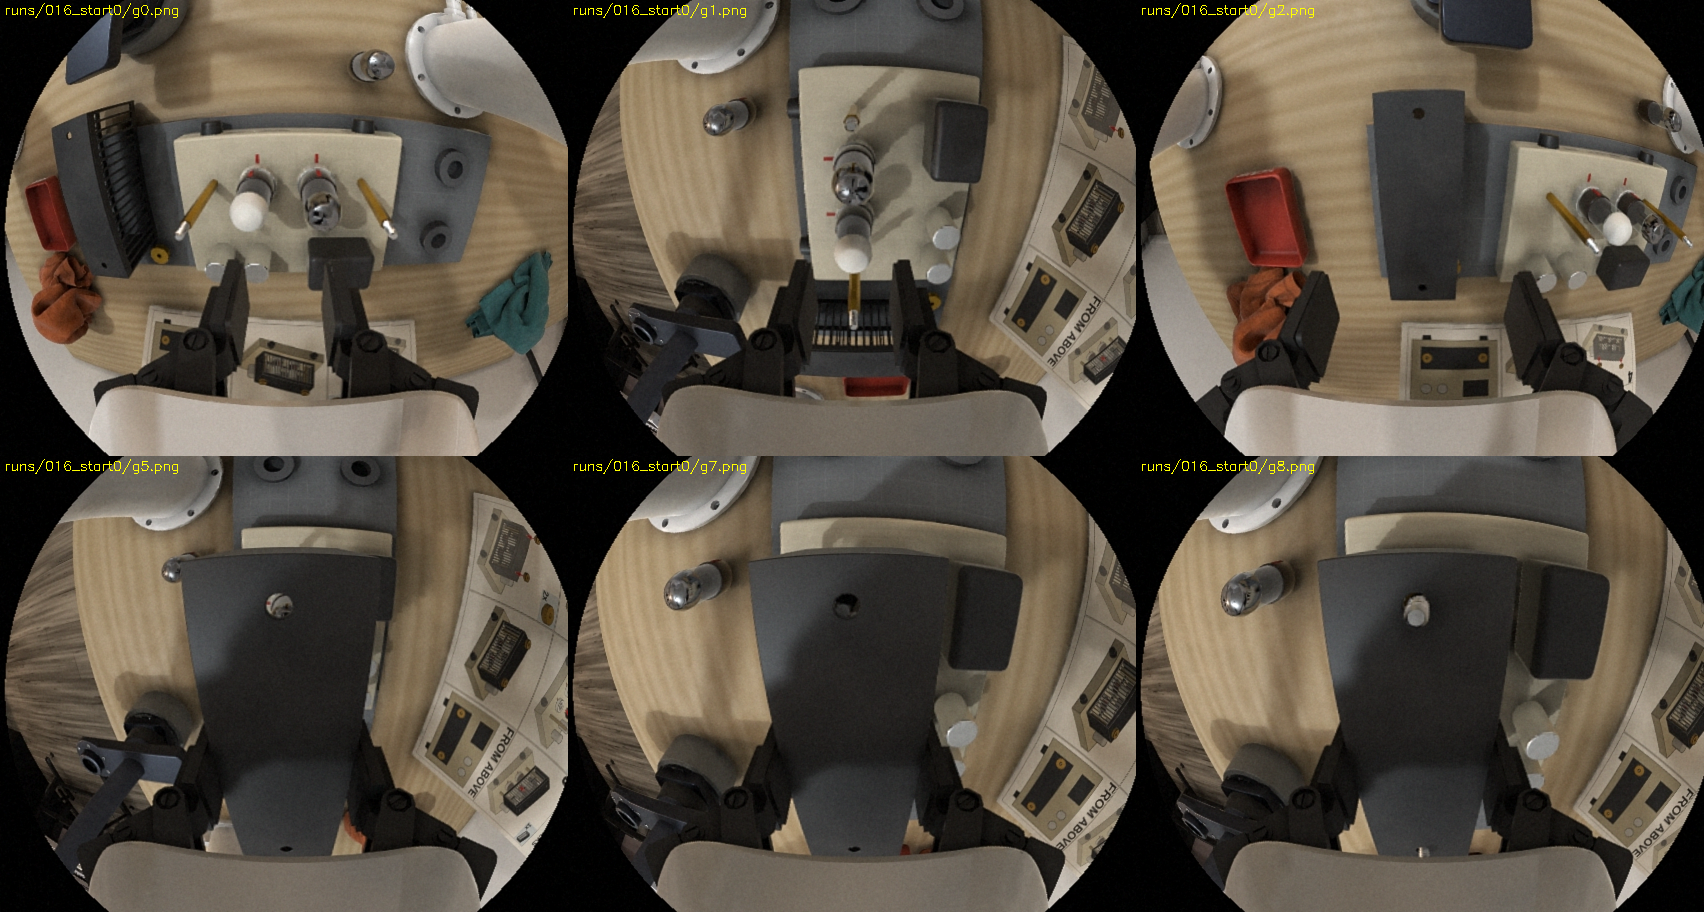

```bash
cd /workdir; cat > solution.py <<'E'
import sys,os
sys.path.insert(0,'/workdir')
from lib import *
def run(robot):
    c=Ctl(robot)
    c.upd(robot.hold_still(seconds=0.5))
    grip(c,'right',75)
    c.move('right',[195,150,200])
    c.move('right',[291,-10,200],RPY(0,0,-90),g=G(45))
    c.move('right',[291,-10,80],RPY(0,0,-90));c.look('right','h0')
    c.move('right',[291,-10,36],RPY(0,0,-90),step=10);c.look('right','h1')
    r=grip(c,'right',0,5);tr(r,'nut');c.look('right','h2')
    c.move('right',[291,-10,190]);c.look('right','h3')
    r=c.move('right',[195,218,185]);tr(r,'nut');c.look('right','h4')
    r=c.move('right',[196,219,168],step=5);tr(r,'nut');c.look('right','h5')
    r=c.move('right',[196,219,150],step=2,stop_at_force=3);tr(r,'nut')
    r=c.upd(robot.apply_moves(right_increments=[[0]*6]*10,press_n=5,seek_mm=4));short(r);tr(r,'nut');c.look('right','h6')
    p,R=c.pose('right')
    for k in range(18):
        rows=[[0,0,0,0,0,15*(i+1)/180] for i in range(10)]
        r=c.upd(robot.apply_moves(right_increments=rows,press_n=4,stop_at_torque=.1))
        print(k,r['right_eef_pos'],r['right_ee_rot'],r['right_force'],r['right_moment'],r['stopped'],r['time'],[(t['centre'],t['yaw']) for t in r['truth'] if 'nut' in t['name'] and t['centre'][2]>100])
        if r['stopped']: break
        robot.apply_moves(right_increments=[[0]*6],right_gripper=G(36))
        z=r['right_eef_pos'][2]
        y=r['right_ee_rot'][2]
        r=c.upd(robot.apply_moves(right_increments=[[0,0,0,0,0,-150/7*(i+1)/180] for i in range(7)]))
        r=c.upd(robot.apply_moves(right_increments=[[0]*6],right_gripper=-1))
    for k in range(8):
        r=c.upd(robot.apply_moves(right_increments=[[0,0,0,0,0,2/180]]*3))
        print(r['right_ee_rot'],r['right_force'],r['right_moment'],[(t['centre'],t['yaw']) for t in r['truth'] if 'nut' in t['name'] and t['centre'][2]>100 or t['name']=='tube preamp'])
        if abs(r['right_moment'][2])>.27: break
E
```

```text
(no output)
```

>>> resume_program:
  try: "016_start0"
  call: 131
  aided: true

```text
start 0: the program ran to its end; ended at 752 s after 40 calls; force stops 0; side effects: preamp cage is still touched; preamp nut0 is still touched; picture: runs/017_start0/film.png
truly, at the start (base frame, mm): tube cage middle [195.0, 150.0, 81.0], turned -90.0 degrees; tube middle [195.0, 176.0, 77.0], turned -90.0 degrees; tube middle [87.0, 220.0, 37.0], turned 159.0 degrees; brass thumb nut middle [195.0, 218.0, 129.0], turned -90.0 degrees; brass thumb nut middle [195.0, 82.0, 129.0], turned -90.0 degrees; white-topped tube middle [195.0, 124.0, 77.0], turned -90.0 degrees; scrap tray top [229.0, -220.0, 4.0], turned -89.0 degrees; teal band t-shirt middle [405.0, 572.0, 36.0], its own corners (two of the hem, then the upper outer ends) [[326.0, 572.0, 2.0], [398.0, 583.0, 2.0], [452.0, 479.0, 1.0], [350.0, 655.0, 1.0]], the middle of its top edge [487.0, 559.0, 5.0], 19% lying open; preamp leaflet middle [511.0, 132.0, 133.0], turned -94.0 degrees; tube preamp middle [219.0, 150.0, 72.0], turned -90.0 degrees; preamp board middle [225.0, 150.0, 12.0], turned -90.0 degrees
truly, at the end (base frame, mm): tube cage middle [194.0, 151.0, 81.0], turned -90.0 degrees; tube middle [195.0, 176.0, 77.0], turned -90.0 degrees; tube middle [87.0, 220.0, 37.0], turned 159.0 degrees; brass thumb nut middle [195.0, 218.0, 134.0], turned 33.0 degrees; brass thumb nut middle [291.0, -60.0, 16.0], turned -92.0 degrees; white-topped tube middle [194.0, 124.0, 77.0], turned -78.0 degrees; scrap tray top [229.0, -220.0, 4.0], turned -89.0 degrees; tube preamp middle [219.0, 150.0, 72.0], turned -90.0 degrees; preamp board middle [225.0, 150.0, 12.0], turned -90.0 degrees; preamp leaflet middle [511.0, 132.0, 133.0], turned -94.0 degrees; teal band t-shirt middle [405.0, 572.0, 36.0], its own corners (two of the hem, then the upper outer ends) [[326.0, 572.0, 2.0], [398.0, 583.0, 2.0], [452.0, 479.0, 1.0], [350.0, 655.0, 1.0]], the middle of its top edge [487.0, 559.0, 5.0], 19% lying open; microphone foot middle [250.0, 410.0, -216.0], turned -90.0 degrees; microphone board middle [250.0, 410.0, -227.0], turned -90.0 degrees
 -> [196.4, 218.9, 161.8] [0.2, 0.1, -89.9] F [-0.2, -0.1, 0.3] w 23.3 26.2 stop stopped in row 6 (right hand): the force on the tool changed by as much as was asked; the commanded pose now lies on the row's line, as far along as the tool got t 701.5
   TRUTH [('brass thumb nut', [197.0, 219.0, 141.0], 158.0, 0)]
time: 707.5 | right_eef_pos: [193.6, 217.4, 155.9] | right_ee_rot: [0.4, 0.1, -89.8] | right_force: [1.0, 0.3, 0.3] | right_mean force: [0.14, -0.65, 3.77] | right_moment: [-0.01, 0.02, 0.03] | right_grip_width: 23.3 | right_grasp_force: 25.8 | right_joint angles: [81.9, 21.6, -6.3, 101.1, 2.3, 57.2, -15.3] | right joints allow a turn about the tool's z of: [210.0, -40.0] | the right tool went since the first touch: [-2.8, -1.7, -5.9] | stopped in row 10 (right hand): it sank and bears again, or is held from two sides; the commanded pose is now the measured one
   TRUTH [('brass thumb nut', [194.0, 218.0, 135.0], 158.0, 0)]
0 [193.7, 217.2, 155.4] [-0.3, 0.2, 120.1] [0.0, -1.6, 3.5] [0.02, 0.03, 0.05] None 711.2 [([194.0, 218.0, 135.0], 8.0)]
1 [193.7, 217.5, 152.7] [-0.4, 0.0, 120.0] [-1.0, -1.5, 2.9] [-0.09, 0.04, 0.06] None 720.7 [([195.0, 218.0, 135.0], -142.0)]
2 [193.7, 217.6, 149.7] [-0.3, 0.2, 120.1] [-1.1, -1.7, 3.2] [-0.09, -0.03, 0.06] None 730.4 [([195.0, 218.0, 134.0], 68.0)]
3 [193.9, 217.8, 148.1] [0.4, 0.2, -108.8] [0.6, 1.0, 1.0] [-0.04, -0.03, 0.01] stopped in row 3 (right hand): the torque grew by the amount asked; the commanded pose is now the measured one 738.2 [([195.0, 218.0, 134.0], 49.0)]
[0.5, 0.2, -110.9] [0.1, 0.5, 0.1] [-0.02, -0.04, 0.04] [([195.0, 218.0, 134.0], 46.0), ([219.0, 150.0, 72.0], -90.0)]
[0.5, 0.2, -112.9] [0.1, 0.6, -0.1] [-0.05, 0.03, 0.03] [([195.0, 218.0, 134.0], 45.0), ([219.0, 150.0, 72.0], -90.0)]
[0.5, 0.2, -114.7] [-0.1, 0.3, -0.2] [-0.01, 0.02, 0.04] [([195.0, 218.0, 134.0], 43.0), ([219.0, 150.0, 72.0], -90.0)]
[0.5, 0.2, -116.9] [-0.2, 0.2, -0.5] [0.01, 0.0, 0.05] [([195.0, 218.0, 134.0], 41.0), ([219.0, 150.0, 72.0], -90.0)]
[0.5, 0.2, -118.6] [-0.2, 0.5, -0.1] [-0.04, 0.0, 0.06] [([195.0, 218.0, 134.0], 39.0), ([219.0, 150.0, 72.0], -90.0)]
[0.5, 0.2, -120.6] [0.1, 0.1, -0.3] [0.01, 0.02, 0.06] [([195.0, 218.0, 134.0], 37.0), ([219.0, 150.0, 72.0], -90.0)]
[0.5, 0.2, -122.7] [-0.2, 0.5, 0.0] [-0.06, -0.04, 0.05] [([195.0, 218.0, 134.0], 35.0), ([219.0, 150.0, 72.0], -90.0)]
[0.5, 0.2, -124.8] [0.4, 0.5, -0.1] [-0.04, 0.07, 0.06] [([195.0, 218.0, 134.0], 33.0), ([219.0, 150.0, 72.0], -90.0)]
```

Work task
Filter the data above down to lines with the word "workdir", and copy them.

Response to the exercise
cd /workdir; cat > solution.py <<'E'
sys.path.insert(0,'/workdir')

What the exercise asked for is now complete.